Gallery, la mia Città

Per esprimere il mio attaccamento alla mia città, ho preferito evitare parole che sarebbero risultate inevitabilmente stereotipate e stantie e alla fin fine anche banali. Sono ricorso a delle immagini sebbene conscio che se i miei sentimenti erano grandi, non lo erano altrettanto le mie nozioni digitali.

Dovendo proprio tradurre in parole non potrei che sintetizzare con un modesto «Milano era la sua città, e lo sarebbe sempre stata», con ciò, peraltro, plagiando il grande Woody Allen.
Incipit di «Manhattan»: «Capitolo primo. “Adorava New York. La idolatrava smisuratamente…”. No, è meglio “la mitizzava smisuratamente”, ecco. “Per lui, in qualunque stagione, questa era ancora una città che esisteva in bianco e nero e pulsava dei grandi motivi di George Gershwin…”. Ah, no, fammi cominciare da capo… Capitolo primo. “Era troppo romantico riguardo a Manhattan, come lo era riguardo a tutto il resto: trovava vigore nel febbrile andirivieni della folla e del traffico. Per lui New York significava belle donne, tipi in gamba che apparivano rotti a qualsiasi navigazione…”. Eh no, stantio, roba stantia, di gusto… insomma, dai, impegnati un po’ di più… da capo. Capitolo primo. “Adorava New York. Per lui era una metafora della decadenza della cultura contemporanea: la stessa carenza di integrità individuale che porta tanta gente a cercare facili strade stava rapidamente trasformando la città dei suoi sogni in una…”. Non sarà troppo predicatorio?

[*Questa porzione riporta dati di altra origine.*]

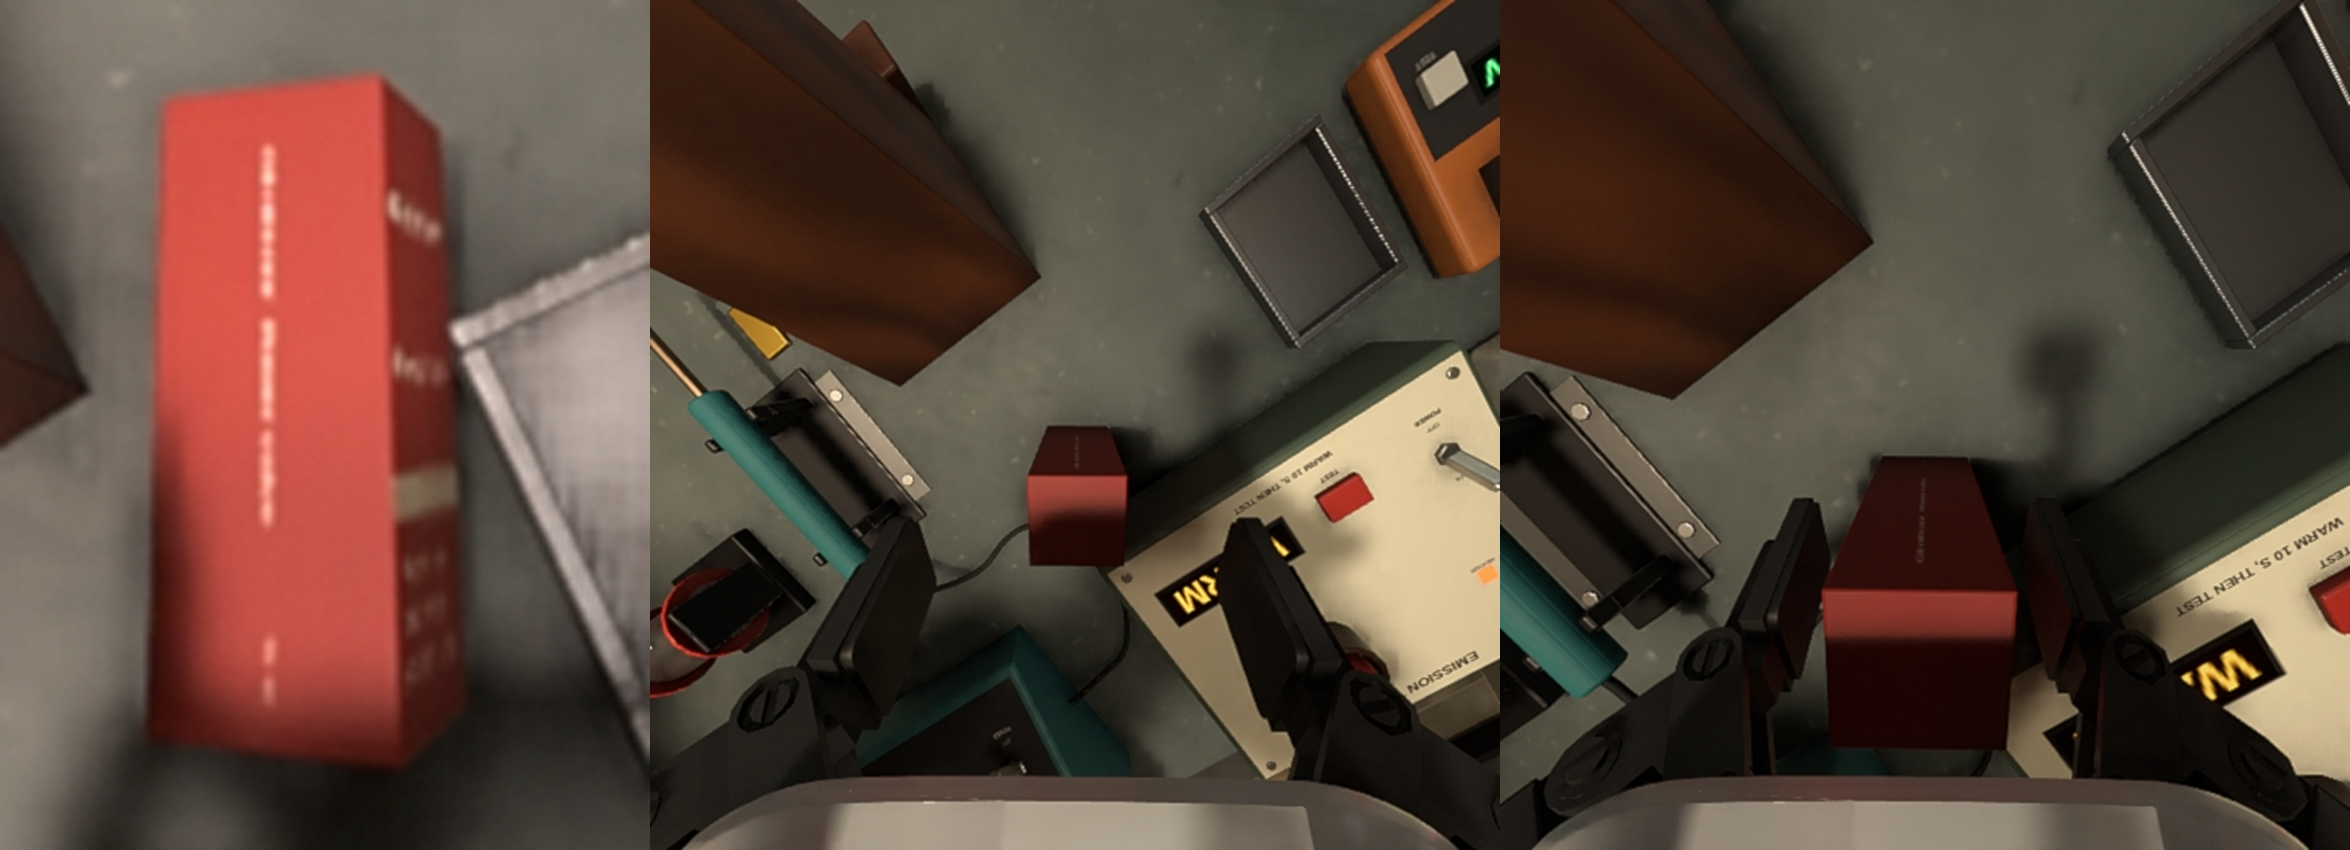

Insomma, guardiamoci in faccia: io questo libro lo devo vendere. Capitolo primo. “Adorava New York, anche se per lui era una metafora della decadenza della cultura contemporanea. Com’era difficile esistere, in una società desensibilizzata dalla droga, dalla musica a tutto volume, televisione, crimine, immondizia…”. Troppo arrabbiato. Non devo essere arrabbiato. Capitolo primo. “Era duro e romantico come la città che amava. Dietro i suoi occhiali dalla montatura nera, acquattata ma pronta al balzo, la potenza sessuale di una tigre…”. No, aspetta, ci sono: “New York era la sua città, e lo sarebbe sempre stata…”.»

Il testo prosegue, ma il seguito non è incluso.